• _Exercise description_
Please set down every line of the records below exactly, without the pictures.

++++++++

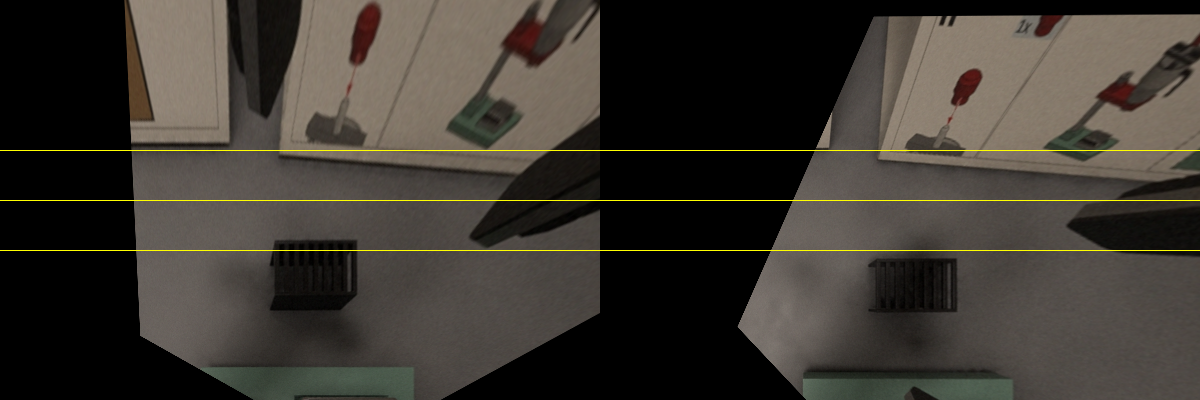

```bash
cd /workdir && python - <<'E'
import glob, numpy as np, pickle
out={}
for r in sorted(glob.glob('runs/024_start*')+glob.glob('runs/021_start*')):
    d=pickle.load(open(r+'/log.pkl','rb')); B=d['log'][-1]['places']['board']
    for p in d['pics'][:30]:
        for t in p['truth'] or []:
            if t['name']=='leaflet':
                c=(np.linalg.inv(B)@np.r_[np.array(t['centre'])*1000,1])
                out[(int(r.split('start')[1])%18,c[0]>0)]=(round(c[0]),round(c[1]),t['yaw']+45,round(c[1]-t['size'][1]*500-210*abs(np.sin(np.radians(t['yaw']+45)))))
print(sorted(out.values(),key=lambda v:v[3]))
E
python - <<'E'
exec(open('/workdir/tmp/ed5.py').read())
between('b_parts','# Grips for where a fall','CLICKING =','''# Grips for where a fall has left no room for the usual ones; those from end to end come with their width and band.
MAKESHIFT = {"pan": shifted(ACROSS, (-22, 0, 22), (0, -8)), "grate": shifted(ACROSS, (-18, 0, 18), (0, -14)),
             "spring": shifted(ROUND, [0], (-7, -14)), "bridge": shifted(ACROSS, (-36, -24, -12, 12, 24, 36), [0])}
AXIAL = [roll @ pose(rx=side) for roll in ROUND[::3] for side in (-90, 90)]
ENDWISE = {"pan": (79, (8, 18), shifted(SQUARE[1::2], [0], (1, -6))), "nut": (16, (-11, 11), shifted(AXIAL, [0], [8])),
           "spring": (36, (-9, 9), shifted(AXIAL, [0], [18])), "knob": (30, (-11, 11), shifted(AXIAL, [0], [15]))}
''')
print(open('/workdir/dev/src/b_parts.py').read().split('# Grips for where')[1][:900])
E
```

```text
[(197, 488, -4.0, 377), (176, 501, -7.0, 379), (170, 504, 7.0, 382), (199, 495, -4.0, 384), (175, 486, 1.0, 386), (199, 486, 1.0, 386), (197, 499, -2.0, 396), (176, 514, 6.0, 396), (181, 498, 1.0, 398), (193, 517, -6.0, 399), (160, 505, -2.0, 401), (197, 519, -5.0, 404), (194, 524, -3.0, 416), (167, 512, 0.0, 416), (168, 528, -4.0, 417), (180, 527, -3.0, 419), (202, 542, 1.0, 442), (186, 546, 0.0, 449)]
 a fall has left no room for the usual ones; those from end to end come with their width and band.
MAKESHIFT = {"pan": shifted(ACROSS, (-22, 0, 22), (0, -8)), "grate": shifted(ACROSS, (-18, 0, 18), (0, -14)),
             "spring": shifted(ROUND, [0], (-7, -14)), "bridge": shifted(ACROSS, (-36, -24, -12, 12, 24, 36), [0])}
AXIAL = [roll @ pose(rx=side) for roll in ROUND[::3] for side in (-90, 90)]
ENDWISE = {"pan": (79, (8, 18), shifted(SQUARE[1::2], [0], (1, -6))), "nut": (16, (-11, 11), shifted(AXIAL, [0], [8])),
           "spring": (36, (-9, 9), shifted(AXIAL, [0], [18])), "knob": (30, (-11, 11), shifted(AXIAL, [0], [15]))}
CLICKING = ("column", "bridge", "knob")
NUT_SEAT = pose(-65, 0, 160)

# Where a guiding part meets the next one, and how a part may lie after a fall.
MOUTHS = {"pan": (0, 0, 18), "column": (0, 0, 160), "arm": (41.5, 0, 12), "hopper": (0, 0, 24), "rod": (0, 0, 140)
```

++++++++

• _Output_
```bash
cd /workdir && python - <<'E'
import glob, numpy as np, pickle
out={}
for r in sorted(glob.glob('runs/024_start*')+glob.glob('runs/021_start*')):
    d=pickle.load(open(r+'/log.pkl','rb')); B=d['log'][-1]['places']['board']
    for p in d['pics'][:30]:
        for t in p['truth'] or []:
            if t['name']=='leaflet':
                c=(np.linalg.inv(B)@np.r_[np.array(t['centre'])*1000,1])
                out[(int(r.split('start')[1])%18,c[0]>0)]=(round(c[0]),round(c[1]),t['yaw']+45,round(c[1]-t['size'][1]*500-210*abs(np.sin(np.radians(t['yaw']+45)))))
print(sorted(out.values(),key=lambda v:v[3]))
E
python - <<'E'
exec(open('/workdir/tmp/ed5.py').read())
between('b_parts','# Grips for where a fall','CLICKING =','''# Grips for where a fall has left no room for the usual ones; those from end to end come with their width and band.
MAKESHIFT = {"pan": shifted(ACROSS, (-22, 0, 22), (0, -8)), "grate": shifted(ACROSS, (-18, 0, 18), (0, -14)),
             "spring": shifted(ROUND, [0], (-7, -14)), "bridge": shifted(ACROSS, (-36, -24, -12, 12, 24, 36), [0])}
AXIAL = [roll @ pose(rx=side) for roll in ROUND[::3] for side in (-90, 90)]
ENDWISE = {"pan": (79, (8, 18), shifted(SQUARE[1::2], [0], (1, -6))), "nut": (16, (-11, 11), shifted(AXIAL, [0], [8])),
           "spring": (36, (-9, 9), shifted(AXIAL, [0], [18])), "knob": (30, (-11, 11), shifted(AXIAL, [0], [15]))}
''')
print(open('/workdir/dev/src/b_parts.py').read().split('# Grips for where')[1][:900])
E
```

```text
[(197, 488, -4.0, 377), (176, 501, -7.0, 379), (170, 504, 7.0, 382), (199, 495, -4.0, 384), (175, 486, 1.0, 386), (199, 486, 1.0, 386), (197, 499, -2.0, 396), (176, 514, 6.0, 396), (181, 498, 1.0, 398), (193, 517, -6.0, 399), (160, 505, -2.0, 401), (197, 519, -5.0, 404), (194, 524, -3.0, 416), (167, 512, 0.0, 416), (168, 528, -4.0, 417), (180, 527, -3.0, 419), (202, 542, 1.0, 442), (186, 546, 0.0, 449)]
 a fall has left no room for the usual ones; those from end to end come with their width and band.
MAKESHIFT = {"pan": shifted(ACROSS, (-22, 0, 22), (0, -8)), "grate": shifted(ACROSS, (-18, 0, 18), (0, -14)),
             "spring": shifted(ROUND, [0], (-7, -14)), "bridge": shifted(ACROSS, (-36, -24, -12, 12, 24, 36), [0])}
AXIAL = [roll @ pose(rx=side) for roll in ROUND[::3] for side in (-90, 90)]
ENDWISE = {"pan": (79, (8, 18), shifted(SQUARE[1::2], [0], (1, -6))), "nut": (16, (-11, 11), shifted(AXIAL, [0], [8])),
           "spring": (36, (-9, 9), shifted(AXIAL, [0], [18])), "knob": (30, (-11, 11), shifted(AXIAL, [0], [15]))}
CLICKING = ("column", "bridge", "knob")
NUT_SEAT = pose(-65, 0, 160)

# Where a guiding part meets the next one, and how a part may lie after a fall.
MOUTHS = {"pan": (0, 0, 18), "column": (0, 0, 160), "arm": (41.5, 0, 12), "hopper": (0, 0, 24), "rod": (0, 0, 140)
```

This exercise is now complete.